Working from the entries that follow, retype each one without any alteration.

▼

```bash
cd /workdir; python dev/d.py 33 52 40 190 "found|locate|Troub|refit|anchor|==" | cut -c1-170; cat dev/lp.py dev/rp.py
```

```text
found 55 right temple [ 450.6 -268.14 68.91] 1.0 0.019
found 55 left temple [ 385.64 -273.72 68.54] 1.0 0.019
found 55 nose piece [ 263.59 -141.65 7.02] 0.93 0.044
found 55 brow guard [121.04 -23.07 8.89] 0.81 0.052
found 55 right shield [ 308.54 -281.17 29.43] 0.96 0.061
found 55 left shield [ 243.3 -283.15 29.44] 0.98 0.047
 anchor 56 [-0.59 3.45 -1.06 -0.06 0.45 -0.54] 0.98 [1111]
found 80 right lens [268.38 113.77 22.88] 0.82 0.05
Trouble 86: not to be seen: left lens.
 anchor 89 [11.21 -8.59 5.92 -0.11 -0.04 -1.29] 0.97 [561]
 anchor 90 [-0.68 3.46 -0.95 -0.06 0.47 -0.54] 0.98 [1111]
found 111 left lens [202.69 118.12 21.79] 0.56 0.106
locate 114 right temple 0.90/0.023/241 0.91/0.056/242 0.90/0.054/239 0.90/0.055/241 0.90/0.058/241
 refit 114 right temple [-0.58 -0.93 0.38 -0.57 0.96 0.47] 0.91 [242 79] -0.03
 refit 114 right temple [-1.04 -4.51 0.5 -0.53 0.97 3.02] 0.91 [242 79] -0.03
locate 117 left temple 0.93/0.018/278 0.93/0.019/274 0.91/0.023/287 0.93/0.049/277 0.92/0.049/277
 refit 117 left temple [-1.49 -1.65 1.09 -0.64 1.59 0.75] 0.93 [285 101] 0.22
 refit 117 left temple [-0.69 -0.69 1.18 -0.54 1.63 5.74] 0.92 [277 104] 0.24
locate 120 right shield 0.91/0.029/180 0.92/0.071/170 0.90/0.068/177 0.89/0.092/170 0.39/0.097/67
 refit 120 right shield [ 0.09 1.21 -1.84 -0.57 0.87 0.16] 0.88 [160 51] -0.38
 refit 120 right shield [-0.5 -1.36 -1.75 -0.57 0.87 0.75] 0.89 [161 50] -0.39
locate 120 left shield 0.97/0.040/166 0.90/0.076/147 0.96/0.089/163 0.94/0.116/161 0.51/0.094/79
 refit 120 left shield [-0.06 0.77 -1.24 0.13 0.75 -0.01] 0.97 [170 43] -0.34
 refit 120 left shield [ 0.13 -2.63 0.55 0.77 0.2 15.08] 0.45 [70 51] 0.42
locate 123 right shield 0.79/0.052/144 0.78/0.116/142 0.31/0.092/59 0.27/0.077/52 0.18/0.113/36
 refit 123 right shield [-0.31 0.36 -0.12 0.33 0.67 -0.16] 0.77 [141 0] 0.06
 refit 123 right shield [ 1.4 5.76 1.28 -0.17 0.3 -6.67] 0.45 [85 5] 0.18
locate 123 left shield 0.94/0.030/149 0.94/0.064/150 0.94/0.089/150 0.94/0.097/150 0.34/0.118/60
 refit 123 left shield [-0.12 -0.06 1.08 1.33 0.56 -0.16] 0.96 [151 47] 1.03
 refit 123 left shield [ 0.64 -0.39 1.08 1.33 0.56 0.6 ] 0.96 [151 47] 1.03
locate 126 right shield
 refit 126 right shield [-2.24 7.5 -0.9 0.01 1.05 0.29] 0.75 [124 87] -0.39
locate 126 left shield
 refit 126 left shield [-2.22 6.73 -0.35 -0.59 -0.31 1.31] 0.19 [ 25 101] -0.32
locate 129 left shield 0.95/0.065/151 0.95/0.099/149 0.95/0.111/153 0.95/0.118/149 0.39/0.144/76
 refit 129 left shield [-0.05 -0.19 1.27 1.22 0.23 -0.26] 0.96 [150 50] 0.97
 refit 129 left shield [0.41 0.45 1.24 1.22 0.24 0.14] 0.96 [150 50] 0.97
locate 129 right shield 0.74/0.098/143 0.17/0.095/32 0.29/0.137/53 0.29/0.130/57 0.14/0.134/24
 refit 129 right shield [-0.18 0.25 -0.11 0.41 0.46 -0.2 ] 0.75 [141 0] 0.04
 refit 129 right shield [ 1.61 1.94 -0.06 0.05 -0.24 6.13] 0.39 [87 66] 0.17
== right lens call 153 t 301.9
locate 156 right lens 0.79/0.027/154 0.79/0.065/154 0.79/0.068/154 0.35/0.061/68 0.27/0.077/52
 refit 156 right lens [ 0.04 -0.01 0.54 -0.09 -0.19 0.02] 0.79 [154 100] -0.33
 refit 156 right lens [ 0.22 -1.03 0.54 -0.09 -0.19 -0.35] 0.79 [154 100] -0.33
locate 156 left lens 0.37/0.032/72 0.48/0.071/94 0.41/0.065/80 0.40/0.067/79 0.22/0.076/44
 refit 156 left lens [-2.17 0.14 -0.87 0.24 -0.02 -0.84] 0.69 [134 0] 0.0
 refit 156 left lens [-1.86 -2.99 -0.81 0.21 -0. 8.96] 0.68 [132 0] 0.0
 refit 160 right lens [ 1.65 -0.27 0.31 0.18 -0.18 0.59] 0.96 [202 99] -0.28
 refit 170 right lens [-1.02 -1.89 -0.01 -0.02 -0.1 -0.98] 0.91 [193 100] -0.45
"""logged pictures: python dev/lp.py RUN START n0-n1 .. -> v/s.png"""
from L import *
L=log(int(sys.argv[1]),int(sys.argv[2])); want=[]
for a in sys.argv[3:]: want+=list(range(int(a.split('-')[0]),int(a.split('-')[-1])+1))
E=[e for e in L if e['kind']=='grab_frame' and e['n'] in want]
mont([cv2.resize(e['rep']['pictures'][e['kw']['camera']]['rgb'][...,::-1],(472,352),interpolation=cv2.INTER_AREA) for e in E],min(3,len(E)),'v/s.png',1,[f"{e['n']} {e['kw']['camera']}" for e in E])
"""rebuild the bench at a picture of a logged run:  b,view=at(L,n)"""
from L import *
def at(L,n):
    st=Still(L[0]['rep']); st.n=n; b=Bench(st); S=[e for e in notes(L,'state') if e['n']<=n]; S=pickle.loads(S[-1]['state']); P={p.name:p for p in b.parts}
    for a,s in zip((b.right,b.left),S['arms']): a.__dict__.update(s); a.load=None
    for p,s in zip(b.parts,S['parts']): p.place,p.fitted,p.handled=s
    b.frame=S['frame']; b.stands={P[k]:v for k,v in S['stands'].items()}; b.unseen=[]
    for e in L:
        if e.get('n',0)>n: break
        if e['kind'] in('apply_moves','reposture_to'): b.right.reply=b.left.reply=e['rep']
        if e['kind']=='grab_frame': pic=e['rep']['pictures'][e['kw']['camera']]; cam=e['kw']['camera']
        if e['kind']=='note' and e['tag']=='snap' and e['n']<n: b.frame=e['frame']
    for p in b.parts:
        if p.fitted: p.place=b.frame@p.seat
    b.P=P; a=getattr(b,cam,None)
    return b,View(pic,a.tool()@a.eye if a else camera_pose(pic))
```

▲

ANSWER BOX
```bash
cd /workdir; python dev/d.py 33 52 40 190 "found|locate|Troub|refit|anchor|==" | cut -c1-170; cat dev/lp.py dev/rp.py
```

```text
found 55 right temple [ 450.6 -268.14 68.91] 1.0 0.019
found 55 left temple [ 385.64 -273.72 68.54] 1.0 0.019
found 55 nose piece [ 263.59 -141.65 7.02] 0.93 0.044
found 55 brow guard [121.04 -23.07 8.89] 0.81 0.052
found 55 right shield [ 308.54 -281.17 29.43] 0.96 0.061
found 55 left shield [ 243.3 -283.15 29.44] 0.98 0.047
 anchor 56 [-0.59 3.45 -1.06 -0.06 0.45 -0.54] 0.98 [1111]
found 80 right lens [268.38 113.77 22.88] 0.82 0.05
Trouble 86: not to be seen: left lens.
 anchor 89 [11.21 -8.59 5.92 -0.11 -0.04 -1.29] 0.97 [561]
 anchor 90 [-0.68 3.46 -0.95 -0.06 0.47 -0.54] 0.98 [1111]
found 111 left lens [202.69 118.12 21.79] 0.56 0.106
locate 114 right temple 0.90/0.023/241 0.91/0.056/242 0.90/0.054/239 0.90/0.055/241 0.90/0.058/241
 refit 114 right temple [-0.58 -0.93 0.38 -0.57 0.96 0.47] 0.91 [242 79] -0.03
 refit 114 right temple [-1.04 -4.51 0.5 -0.53 0.97 3.02] 0.91 [242 79] -0.03
locate 117 left temple 0.93/0.018/278 0.93/0.019/274 0.91/0.023/287 0.93/0.049/277 0.92/0.049/277
 refit 117 left temple [-1.49 -1.65 1.09 -0.64 1.59 0.75] 0.93 [285 101] 0.22
 refit 117 left temple [-0.69 -0.69 1.18 -0.54 1.63 5.74] 0.92 [277 104] 0.24
locate 120 right shield 0.91/0.029/180 0.92/0.071/170 0.90/0.068/177 0.89/0.092/170 0.39/0.097/67
 refit 120 right shield [ 0.09 1.21 -1.84 -0.57 0.87 0.16] 0.88 [160 51] -0.38
 refit 120 right shield [-0.5 -1.36 -1.75 -0.57 0.87 0.75] 0.89 [161 50] -0.39
locate 120 left shield 0.97/0.040/166 0.90/0.076/147 0.96/0.089/163 0.94/0.116/161 0.51/0.094/79
 refit 120 left shield [-0.06 0.77 -1.24 0.13 0.75 -0.01] 0.97 [170 43] -0.34
 refit 120 left shield [ 0.13 -2.63 0.55 0.77 0.2 15.08] 0.45 [70 51] 0.42
locate 123 right shield 0.79/0.052/144 0.78/0.116/142 0.31/0.092/59 0.27/0.077/52 0.18/0.113/36
 refit 123 right shield [-0.31 0.36 -0.12 0.33 0.67 -0.16] 0.77 [141 0] 0.06
 refit 123 right shield [ 1.4 5.76 1.28 -0.17 0.3 -6.67] 0.45 [85 5] 0.18
locate 123 left shield 0.94/0.030/149 0.94/0.064/150 0.94/0.089/150 0.94/0.097/150 0.34/0.118/60
 refit 123 left shield [-0.12 -0.06 1.08 1.33 0.56 -0.16] 0.96 [151 47] 1.03
 refit 123 left shield [ 0.64 -0.39 1.08 1.33 0.56 0.6 ] 0.96 [151 47] 1.03
locate 126 right shield
 refit 126 right shield [-2.24 7.5 -0.9 0.01 1.05 0.29] 0.75 [124 87] -0.39
locate 126 left shield
 refit 126 left shield [-2.22 6.73 -0.35 -0.59 -0.31 1.31] 0.19 [ 25 101] -0.32
locate 129 left shield 0.95/0.065/151 0.95/0.099/149 0.95/0.111/153 0.95/0.118/149 0.39/0.144/76
 refit 129 left shield [-0.05 -0.19 1.27 1.22 0.23 -0.26] 0.96 [150 50] 0.97
 refit 129 left shield [0.41 0.45 1.24 1.22 0.24 0.14] 0.96 [150 50] 0.97
locate 129 right shield 0.74/0.098/143 0.17/0.095/32 0.29/0.137/53 0.29/0.130/57 0.14/0.134/24
 refit 129 right shield [-0.18 0.25 -0.11 0.41 0.46 -0.2 ] 0.75 [141 0] 0.04
 refit 129 right shield [ 1.61 1.94 -0.06 0.05 -0.24 6.13] 0.39 [87 66] 0.17
== right lens call 153 t 301.9
locate 156 right lens 0.79/0.027/154 0.79/0.065/154 0.79/0.068/154 0.35/0.061/68 0.27/0.077/52
 refit 156 right lens [ 0.04 -0.01 0.54 -0.09 -0.19 0.02] 0.79 [154 100] -0.33
 refit 156 right lens [ 0.22 -1.03 0.54 -0.09 -0.19 -0.35] 0.79 [154 100] -0.33
locate 156 left lens 0.37/0.032/72 0.48/0.071/94 0.41/0.065/80 0.40/0.067/79 0.22/0.076/44
 refit 156 left lens [-2.17 0.14 -0.87 0.24 -0.02 -0.84] 0.69 [134 0] 0.0
 refit 156 left lens [-1.86 -2.99 -0.81 0.21 -0. 8.96] 0.68 [132 0] 0.0
 refit 160 right lens [ 1.65 -0.27 0.31 0.18 -0.18 0.59] 0.96 [202 99] -0.28
 refit 170 right lens [-1.02 -1.89 -0.01 -0.02 -0.1 -0.98] 0.91 [193 100] -0.45
"""logged pictures: python dev/lp.py RUN START n0-n1 .. -> v/s.png"""
from L import *
L=log(int(sys.argv[1]),int(sys.argv[2])); want=[]
for a in sys.argv[3:]: want+=list(range(int(a.split('-')[0]),int(a.split('-')[-1])+1))
E=[e for e in L if e['kind']=='grab_frame' and e['n'] in want]
mont([cv2.resize(e['rep']['pictures'][e['kw']['camera']]['rgb'][...,::-1],(472,352),interpolation=cv2.INTER_AREA) for e in E],min(3,len(E)),'v/s.png',1,[f"{e['n']} {e['kw']['camera']}" for e in E])
"""rebuild the bench at a picture of a logged run:  b,view=at(L,n)"""
from L import *
def at(L,n):
    st=Still(L[0]['rep']); st.n=n; b=Bench(st); S=[e for e in notes(L,'state') if e['n']<=n]; S=pickle.loads(S[-1]['state']); P={p.name:p for p in b.parts}
    for a,s in zip((b.right,b.left),S['arms']): a.__dict__.update(s); a.load=None
    for p,s in zip(b.parts,S['parts']): p.place,p.fitted,p.handled=s
    b.frame=S['frame']; b.stands={P[k]:v for k,v in S['stands'].items()}; b.unseen=[]
    for e in L:
        if e.get('n',0)>n: break
        if e['kind'] in('apply_moves','reposture_to'): b.right.reply=b.left.reply=e['rep']
        if e['kind']=='grab_frame': pic=e['rep']['pictures'][e['kw']['camera']]; cam=e['kw']['camera']
        if e['kind']=='note' and e['tag']=='snap' and e['n']<n: b.frame=e['frame']
    for p in b.parts:
        if p.fitted: p.place=b.frame@p.seat
    b.P=P; a=getattr(b,cam,None)
    return b,View(pic,a.tool()@a.eye if a else camera_pose(pic))
```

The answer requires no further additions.